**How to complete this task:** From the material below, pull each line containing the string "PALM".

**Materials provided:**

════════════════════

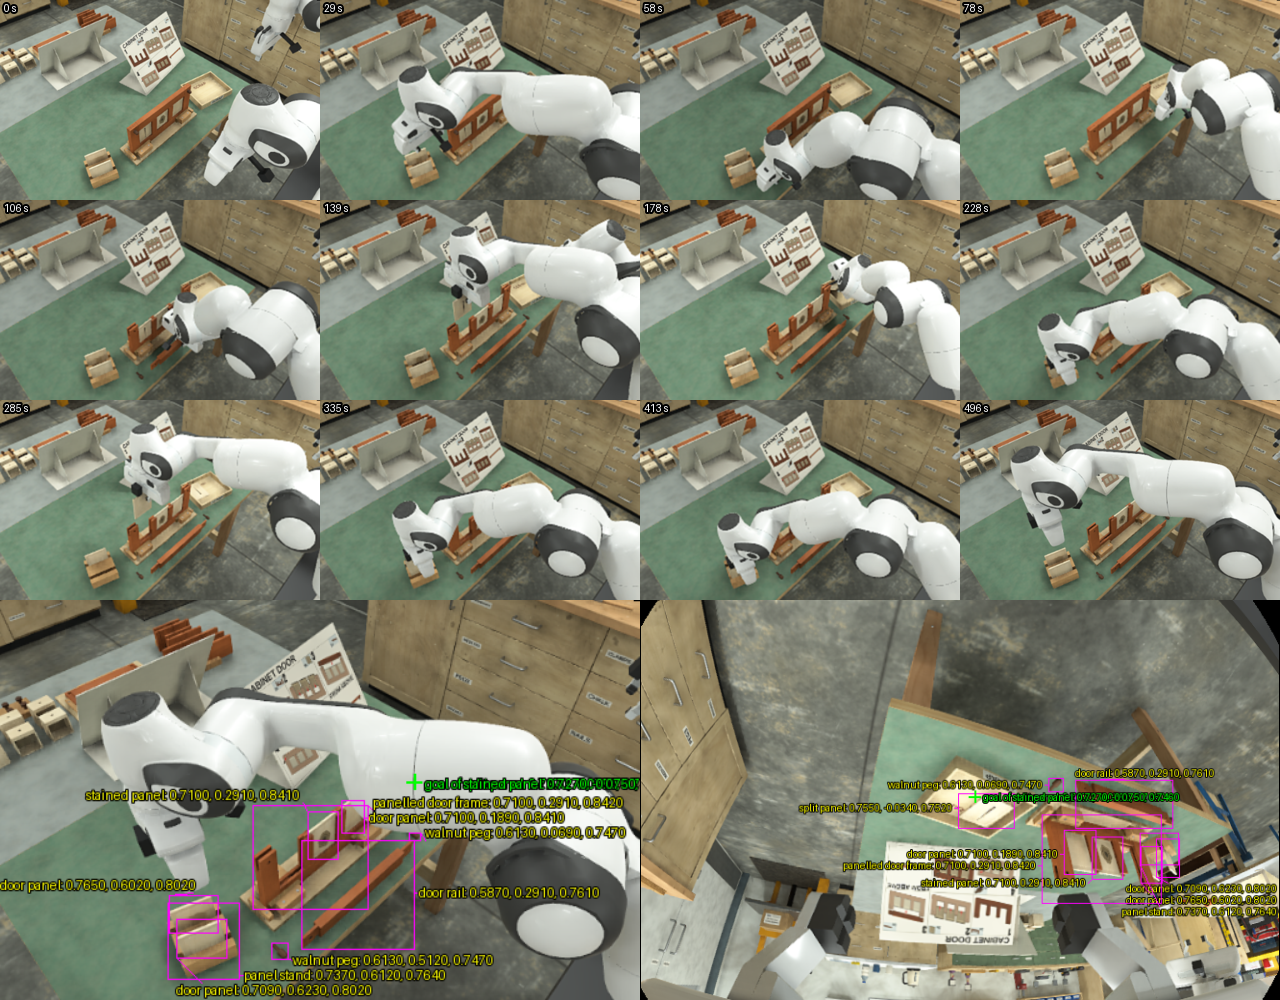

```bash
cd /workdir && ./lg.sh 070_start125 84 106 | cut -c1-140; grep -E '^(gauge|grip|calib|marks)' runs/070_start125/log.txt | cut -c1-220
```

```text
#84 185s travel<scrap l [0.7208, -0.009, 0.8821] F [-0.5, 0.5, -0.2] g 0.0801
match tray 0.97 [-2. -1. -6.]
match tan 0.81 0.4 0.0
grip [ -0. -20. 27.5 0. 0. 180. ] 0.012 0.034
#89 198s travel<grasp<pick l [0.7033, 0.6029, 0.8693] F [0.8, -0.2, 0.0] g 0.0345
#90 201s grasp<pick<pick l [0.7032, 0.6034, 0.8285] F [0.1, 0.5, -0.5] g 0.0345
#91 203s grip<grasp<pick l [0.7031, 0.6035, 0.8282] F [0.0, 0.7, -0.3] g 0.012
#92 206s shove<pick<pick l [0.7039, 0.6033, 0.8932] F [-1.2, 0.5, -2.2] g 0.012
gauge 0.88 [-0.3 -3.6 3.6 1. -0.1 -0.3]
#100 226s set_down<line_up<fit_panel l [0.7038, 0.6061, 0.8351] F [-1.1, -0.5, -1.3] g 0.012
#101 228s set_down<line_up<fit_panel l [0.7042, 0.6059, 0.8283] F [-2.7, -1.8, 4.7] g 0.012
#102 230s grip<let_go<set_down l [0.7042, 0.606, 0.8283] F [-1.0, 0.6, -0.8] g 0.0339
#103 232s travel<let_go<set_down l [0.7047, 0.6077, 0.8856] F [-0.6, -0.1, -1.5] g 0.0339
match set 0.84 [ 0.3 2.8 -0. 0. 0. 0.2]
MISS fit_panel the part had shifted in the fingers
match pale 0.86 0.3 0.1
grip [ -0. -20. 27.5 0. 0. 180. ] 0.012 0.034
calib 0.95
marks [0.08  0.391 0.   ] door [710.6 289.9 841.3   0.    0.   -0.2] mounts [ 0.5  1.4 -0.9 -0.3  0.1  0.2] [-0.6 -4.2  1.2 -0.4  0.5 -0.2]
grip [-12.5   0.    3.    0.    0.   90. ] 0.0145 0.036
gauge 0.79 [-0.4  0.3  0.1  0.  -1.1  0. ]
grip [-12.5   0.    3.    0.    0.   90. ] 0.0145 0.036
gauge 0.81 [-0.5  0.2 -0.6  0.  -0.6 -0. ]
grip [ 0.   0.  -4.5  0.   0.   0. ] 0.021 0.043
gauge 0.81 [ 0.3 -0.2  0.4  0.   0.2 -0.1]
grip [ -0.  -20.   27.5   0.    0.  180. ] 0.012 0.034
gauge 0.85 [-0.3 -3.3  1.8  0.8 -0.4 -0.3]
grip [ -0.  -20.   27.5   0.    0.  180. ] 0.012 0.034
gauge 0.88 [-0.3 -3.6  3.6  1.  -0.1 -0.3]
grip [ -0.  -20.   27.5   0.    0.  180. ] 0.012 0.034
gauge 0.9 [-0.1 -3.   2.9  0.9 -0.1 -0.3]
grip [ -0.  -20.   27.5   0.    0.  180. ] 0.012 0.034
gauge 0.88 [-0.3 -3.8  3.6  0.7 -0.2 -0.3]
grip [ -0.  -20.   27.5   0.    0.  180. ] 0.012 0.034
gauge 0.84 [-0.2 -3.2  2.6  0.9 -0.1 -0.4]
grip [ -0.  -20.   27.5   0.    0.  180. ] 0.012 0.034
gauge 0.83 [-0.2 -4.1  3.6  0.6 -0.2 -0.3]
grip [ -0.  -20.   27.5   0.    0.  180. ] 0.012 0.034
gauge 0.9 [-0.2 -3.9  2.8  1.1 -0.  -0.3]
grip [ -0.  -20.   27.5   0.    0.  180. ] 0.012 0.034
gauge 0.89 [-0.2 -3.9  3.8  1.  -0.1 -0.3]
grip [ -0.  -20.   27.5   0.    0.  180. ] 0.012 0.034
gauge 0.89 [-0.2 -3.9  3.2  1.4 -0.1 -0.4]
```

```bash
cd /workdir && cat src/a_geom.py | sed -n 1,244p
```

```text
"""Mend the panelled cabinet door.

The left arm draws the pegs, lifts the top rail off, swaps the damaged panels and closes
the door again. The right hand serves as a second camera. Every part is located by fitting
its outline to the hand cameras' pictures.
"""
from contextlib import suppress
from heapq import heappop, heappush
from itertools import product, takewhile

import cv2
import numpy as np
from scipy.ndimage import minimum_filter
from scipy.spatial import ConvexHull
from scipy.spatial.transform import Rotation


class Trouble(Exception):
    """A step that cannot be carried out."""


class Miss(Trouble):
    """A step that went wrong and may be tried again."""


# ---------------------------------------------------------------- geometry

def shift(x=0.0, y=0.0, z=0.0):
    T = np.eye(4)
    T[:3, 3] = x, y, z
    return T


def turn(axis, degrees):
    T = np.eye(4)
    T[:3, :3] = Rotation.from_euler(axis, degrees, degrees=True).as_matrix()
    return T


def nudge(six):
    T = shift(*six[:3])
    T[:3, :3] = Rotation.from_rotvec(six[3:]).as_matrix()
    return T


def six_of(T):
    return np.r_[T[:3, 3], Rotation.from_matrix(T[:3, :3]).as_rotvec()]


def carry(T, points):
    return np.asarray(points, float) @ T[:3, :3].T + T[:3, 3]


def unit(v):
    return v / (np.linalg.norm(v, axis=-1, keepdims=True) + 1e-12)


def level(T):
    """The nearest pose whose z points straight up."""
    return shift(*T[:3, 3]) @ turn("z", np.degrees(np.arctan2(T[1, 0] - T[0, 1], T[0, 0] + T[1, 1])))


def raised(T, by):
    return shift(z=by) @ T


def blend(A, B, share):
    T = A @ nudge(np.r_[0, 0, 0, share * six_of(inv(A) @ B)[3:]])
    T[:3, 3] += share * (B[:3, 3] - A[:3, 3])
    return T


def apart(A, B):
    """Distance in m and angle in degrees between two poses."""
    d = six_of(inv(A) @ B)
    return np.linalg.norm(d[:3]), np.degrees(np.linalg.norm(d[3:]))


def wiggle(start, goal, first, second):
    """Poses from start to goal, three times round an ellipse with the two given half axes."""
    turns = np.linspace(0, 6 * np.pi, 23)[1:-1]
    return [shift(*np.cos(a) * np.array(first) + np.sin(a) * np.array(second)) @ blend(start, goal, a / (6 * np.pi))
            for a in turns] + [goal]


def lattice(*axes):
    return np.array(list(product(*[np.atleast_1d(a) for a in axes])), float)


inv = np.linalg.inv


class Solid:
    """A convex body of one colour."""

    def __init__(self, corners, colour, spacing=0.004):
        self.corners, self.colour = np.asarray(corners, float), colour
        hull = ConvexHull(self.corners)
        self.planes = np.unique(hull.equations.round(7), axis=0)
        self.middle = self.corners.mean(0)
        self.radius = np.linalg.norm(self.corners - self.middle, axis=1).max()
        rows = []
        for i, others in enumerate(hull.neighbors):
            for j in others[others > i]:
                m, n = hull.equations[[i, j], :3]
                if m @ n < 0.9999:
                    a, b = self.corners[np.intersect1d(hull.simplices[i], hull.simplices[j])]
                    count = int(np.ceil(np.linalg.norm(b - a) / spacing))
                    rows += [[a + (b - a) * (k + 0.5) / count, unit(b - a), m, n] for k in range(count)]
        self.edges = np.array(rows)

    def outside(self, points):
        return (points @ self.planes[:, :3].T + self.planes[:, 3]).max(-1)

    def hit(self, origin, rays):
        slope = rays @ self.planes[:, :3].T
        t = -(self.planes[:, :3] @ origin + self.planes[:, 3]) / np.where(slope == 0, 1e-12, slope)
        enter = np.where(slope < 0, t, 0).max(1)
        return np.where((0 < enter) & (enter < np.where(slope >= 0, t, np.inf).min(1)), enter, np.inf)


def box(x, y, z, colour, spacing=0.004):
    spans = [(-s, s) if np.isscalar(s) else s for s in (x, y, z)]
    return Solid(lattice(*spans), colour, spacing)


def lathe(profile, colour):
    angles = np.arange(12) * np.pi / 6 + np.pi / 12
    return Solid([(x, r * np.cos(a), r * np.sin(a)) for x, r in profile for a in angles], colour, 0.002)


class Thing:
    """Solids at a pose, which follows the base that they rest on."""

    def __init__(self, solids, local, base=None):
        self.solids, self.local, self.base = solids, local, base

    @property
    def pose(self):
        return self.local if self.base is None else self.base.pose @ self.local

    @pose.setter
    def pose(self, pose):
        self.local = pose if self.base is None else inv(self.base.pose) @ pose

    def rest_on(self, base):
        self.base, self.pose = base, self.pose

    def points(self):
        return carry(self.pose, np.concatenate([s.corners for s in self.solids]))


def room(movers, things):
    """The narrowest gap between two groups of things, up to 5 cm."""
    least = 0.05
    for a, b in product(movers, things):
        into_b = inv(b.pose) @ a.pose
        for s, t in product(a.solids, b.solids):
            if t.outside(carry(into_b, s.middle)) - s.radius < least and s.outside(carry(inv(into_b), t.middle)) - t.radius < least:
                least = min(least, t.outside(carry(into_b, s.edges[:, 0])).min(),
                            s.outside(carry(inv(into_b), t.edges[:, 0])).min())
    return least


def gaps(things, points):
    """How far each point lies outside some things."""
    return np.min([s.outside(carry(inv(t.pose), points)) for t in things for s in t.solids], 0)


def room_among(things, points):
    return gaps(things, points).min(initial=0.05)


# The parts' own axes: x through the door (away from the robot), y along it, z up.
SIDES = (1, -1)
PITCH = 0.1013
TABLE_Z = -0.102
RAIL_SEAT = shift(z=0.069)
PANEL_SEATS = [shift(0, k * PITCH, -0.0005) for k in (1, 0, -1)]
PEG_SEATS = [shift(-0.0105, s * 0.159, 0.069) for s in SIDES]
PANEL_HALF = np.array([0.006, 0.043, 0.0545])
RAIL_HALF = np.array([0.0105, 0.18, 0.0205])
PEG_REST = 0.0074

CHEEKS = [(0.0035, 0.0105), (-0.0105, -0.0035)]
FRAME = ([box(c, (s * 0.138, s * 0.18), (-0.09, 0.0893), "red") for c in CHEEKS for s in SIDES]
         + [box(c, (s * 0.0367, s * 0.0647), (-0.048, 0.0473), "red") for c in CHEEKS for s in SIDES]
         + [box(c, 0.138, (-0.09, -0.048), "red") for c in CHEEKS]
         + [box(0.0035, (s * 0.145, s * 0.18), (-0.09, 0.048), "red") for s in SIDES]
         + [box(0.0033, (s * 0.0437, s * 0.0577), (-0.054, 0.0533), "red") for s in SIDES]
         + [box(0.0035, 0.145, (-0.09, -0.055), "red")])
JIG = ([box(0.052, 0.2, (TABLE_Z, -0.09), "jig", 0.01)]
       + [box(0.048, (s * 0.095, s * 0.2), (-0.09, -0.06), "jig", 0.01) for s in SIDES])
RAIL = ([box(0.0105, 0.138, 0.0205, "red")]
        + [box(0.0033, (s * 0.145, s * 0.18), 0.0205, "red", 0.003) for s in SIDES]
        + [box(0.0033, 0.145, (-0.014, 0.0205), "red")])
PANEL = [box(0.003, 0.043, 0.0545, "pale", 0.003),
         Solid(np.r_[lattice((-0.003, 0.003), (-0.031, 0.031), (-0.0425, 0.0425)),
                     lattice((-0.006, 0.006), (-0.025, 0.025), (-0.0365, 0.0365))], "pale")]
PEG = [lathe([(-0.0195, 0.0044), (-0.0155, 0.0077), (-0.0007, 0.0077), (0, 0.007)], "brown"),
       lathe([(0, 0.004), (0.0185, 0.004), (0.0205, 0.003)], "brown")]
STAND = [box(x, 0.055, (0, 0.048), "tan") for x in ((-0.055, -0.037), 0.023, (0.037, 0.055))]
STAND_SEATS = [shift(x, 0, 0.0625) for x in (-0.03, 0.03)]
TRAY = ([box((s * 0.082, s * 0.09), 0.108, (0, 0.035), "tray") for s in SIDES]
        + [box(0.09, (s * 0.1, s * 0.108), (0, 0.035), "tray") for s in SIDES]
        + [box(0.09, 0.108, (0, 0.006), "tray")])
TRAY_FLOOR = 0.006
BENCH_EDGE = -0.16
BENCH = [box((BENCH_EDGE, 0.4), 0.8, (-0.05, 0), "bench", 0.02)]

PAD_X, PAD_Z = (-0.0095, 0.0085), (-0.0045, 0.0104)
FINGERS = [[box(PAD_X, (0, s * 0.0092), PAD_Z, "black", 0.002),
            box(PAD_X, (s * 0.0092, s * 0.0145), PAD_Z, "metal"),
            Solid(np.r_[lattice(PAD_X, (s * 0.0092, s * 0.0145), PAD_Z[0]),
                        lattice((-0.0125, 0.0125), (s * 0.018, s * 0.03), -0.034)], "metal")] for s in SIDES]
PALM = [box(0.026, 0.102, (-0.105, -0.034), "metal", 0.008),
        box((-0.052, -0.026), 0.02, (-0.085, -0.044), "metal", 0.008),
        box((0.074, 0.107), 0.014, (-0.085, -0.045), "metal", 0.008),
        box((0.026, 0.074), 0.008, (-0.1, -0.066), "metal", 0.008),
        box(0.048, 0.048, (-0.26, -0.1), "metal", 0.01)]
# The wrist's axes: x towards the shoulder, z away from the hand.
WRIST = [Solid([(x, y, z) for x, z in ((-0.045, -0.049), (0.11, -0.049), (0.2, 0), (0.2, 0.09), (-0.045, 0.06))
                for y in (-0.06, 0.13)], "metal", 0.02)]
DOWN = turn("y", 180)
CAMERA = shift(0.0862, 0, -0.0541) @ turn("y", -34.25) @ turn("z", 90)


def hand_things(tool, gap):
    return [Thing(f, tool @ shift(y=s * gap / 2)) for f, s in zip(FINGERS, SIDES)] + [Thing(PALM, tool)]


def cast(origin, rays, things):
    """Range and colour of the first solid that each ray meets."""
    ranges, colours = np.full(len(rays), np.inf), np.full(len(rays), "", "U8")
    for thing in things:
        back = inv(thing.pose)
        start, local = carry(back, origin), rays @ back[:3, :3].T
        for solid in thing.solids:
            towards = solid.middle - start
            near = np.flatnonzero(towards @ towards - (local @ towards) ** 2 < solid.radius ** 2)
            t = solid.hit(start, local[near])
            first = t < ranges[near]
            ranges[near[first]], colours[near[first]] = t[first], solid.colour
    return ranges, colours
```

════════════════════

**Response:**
PALM = [box(0.026, 0.102, (-0.105, -0.034), "metal", 0.008),
    return [Thing(f, tool @ shift(y=s * gap / 2)) for f, s in zip(FINGERS, SIDES)] + [Thing(PALM, tool)]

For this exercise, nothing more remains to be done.